一連の政治改革により、意図的に誘導されてきた二大政党制に近い形で選挙を迎えます。結果次第では、これまでとは逆の形で一党的になる可能性もある。二つの安定した政党が、何回か政権交代をしなければ二大政党制になったとはいえないわけだから、その方向に向かっているのかどうかは、まだ分からない。
ただ、世論調査などを見ている限りは、与党がダメなら、別の党という可能性が出てきたことについては、かなり積極的に評価しているんじゃないでしょうか。一度変えてみようという感じが出てきているのは間違いない。
争点が見えないという言い方もされますが、大きな対立軸はある。私たち自身の社会の在り方をどう変えるか、あるいは変えないのか、です。
企業に期待し、企業をもり立てることによって人々にも利益がいくというのが自民党。個人の生活の方を守ることにより国内需要を喚起していけば、企業も潤うというのが民主党。もちろん、両方やらなければ駄目ですけど、どちらに重点を置くか。自民党はいわゆるマクロ経済重視に対し、民主党はミクロ重視という言い方もできる。
政策実現のため、自民党はどちらかというと官僚機構が団体におカネを回すという形でやっている。それに対して民主党が言っているのは、もう少し個人に直接、判断を委ねる、生活についての判断がもう少し個人ベースになる。
家族像、労働像についても違いがある。夫が1人で稼いできて妻は専業主婦、あるいはパート労働という限られた枠の中で働いている、というのが自民党が守ろうとする従来の姿。民主党は、夫婦2人とも働いている家族像を前提にして、どう考えていくかに変えようとしている。
そういう自分の問題として考えたときに、かなり対立軸は明確化してくるわけです。ただ、あまりにもマニフェストだけが強調されると、いろいろ問題点がある。あいまいで美辞麗句であったかつての公約を批判し、変えるということには意味はあるし、政策的なことを考えるきっかけになっているのはいいんですが。
一つは政策的な硬直性がある。今決めて、何年間か後までずっとその通りやります、ということだったら困るわけです。政治は生き物だから、状況が大きく変わればマニフェストとは違うことをやらざるをえないこともある。もちろん、変える場合にはちゃんと説明しなければいけませんが。

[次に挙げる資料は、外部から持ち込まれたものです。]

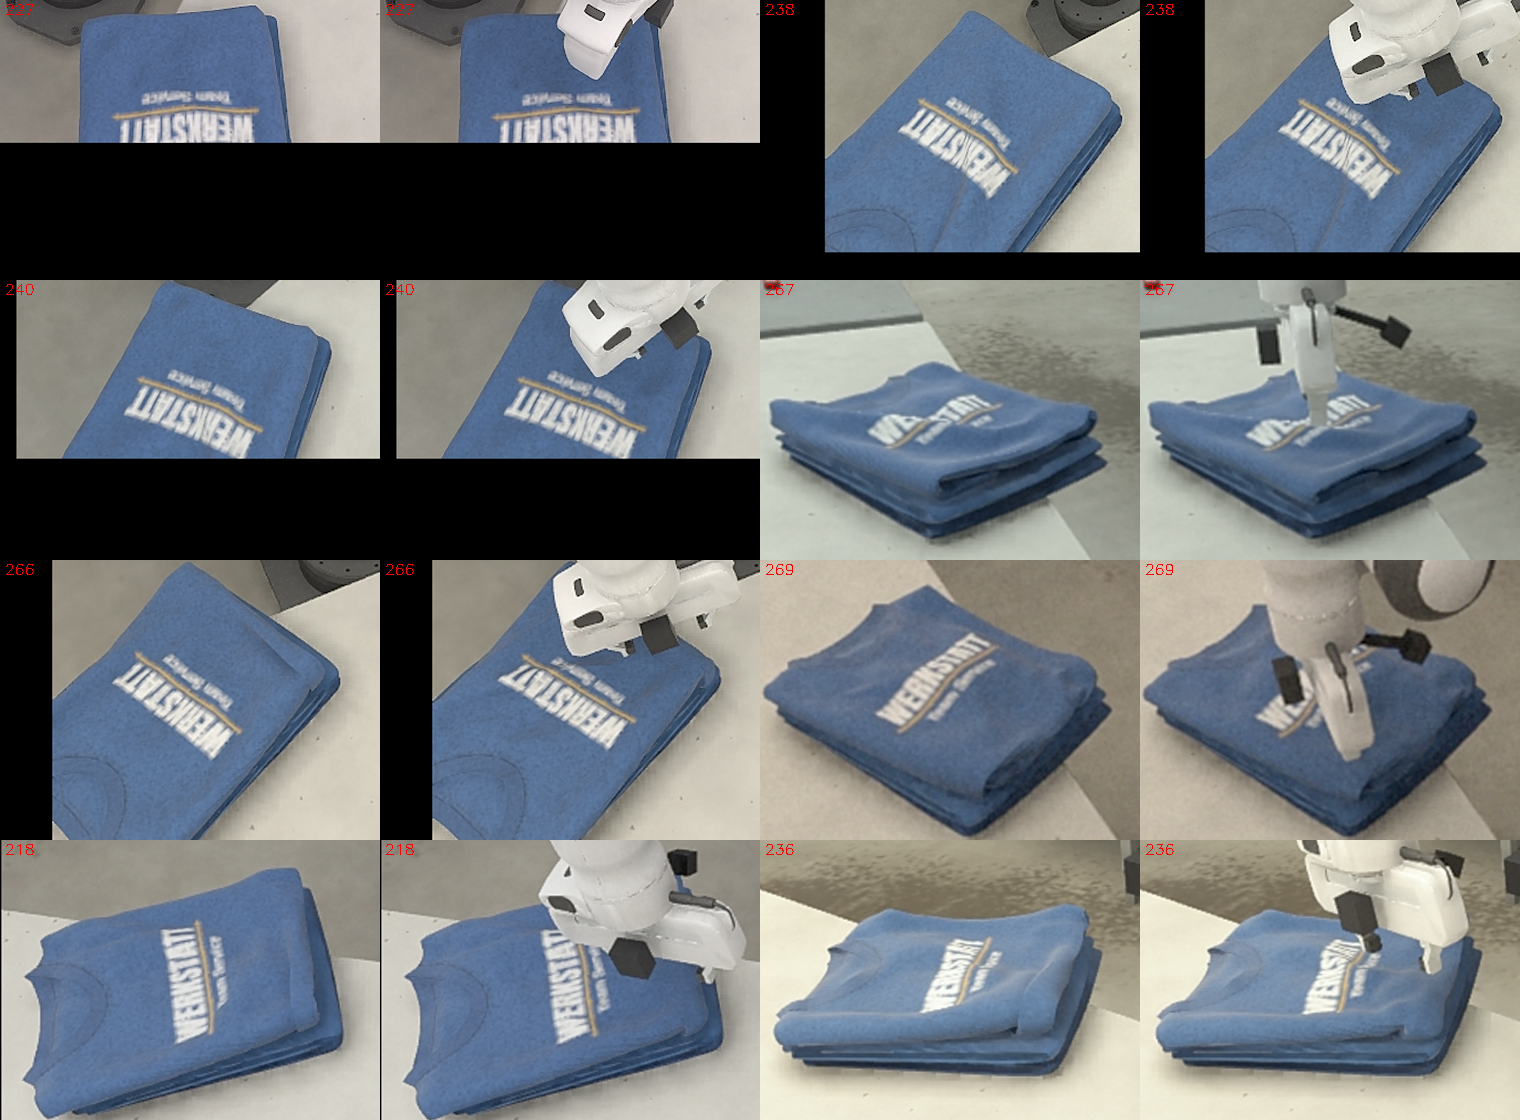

だから、マニフェストから見えてくる社会の方向性、社会像をもっと議論するべきです。現状はこうで、こういう方向にもっていきたい、という大きな総論があって、そのうえでの各論でなければいけない。
民営化や新自由主義の時代を経て、不況による貧困時代というような大きな経済状況の変化を経験した。その中で、私たちはいろいろな社会を見、勉強しました。
政治の持っている可能性には幅があり、決して選択の余地がないわけじゃない、ということを知った。そのことを思い起こし、自分としてはどういう社会が望ましいのか判断するということでしょう。